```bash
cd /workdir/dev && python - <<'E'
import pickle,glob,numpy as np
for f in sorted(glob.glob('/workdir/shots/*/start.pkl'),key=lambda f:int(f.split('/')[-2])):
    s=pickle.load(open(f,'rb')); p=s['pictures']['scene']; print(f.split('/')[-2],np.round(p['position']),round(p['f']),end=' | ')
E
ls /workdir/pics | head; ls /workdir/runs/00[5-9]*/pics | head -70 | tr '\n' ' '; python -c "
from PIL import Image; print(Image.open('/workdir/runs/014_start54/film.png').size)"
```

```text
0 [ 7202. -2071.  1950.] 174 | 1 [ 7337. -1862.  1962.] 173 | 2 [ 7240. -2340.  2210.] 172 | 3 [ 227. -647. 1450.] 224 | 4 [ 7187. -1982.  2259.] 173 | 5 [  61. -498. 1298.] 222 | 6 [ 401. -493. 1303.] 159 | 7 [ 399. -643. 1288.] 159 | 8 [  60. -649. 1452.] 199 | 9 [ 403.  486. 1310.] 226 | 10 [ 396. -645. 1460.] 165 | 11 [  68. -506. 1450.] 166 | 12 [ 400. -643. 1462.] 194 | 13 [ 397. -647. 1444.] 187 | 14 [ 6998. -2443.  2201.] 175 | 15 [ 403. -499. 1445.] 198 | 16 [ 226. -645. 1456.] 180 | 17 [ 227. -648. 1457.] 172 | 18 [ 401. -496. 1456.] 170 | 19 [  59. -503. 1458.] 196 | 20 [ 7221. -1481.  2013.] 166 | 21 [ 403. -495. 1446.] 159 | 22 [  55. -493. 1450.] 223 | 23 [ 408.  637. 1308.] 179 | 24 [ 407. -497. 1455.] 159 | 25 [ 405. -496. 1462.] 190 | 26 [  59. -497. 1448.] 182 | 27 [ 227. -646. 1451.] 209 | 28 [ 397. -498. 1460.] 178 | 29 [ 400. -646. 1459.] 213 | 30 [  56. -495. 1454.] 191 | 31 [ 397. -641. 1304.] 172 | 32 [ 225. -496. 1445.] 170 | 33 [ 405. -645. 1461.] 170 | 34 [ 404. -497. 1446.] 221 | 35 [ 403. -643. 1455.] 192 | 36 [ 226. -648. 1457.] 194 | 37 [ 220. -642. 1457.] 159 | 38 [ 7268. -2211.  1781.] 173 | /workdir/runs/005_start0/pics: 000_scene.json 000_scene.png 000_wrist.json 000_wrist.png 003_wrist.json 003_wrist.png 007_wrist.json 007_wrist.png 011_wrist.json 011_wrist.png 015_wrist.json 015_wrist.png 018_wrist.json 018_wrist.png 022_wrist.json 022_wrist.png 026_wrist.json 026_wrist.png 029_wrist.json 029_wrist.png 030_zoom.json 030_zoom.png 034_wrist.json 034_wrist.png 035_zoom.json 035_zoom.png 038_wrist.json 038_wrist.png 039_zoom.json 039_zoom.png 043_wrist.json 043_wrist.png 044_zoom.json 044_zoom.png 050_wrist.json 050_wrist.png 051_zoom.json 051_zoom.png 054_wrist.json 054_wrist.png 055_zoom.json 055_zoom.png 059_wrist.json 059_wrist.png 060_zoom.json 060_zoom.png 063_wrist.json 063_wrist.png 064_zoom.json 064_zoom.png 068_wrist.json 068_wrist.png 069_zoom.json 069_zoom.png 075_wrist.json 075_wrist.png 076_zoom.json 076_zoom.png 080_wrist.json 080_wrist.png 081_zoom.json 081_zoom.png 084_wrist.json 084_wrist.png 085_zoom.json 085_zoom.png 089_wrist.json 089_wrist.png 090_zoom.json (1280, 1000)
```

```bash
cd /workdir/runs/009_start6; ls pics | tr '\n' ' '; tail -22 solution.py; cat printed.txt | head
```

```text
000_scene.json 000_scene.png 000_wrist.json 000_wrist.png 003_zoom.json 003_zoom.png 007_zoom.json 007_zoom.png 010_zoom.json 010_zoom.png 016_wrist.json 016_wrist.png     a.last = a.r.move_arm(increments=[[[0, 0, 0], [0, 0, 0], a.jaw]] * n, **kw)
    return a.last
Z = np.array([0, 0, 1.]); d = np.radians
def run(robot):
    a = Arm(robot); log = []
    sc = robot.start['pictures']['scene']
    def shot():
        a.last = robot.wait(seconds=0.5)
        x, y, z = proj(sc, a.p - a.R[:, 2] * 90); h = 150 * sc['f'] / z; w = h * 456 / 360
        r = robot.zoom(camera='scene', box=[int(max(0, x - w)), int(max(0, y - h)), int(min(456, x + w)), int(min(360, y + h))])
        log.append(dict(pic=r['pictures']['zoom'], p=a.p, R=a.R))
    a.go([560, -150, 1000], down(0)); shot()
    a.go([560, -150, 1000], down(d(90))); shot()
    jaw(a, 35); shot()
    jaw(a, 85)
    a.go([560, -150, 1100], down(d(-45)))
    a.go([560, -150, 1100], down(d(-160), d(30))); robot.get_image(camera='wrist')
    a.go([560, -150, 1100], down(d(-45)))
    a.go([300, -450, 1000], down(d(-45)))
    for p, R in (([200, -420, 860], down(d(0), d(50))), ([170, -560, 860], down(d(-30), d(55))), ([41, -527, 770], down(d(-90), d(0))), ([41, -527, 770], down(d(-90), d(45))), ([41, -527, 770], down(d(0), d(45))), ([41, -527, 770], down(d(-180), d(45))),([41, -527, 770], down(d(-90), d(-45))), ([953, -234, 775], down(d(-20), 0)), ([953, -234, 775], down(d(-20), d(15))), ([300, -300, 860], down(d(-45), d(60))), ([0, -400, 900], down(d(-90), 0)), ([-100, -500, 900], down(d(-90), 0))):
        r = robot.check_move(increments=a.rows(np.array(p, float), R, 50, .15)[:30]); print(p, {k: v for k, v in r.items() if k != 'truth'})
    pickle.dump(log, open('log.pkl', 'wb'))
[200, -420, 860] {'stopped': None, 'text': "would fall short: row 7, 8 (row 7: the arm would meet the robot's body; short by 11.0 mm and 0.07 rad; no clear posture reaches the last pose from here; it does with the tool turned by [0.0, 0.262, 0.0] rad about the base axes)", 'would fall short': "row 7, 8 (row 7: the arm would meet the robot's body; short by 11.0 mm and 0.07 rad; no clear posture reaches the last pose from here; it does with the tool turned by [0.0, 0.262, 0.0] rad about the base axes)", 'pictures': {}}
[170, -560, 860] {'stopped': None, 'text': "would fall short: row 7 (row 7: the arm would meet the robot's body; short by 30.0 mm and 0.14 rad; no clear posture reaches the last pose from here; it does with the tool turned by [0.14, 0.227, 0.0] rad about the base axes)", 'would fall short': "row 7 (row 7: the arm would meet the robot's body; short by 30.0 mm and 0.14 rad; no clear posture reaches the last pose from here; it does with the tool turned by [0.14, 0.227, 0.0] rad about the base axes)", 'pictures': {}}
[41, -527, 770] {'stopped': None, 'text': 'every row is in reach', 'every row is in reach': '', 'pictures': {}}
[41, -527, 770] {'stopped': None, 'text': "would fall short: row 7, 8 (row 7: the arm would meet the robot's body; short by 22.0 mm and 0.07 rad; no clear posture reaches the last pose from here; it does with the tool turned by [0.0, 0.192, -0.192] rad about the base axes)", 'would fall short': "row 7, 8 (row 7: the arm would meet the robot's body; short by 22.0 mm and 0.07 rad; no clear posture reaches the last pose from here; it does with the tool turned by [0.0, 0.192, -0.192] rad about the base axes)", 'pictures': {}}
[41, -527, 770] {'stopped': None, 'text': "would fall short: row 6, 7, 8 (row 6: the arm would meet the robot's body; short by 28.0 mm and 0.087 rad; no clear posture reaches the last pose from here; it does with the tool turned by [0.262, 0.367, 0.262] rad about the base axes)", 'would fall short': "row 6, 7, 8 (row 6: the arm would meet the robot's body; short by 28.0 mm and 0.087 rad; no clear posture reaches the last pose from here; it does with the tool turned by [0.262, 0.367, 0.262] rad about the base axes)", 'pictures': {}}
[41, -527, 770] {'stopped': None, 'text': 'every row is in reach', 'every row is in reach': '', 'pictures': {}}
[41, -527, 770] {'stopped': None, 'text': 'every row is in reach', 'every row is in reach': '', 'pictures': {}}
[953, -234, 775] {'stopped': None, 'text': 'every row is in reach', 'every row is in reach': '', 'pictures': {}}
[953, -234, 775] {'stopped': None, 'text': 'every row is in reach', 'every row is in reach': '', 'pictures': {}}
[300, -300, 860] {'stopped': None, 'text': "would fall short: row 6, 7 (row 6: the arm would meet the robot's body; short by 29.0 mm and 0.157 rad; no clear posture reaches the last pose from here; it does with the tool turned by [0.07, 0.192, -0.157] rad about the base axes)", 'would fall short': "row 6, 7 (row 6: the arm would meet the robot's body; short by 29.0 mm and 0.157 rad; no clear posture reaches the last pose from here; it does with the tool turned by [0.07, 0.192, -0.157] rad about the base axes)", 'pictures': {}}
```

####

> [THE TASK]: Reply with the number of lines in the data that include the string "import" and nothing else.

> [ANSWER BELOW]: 2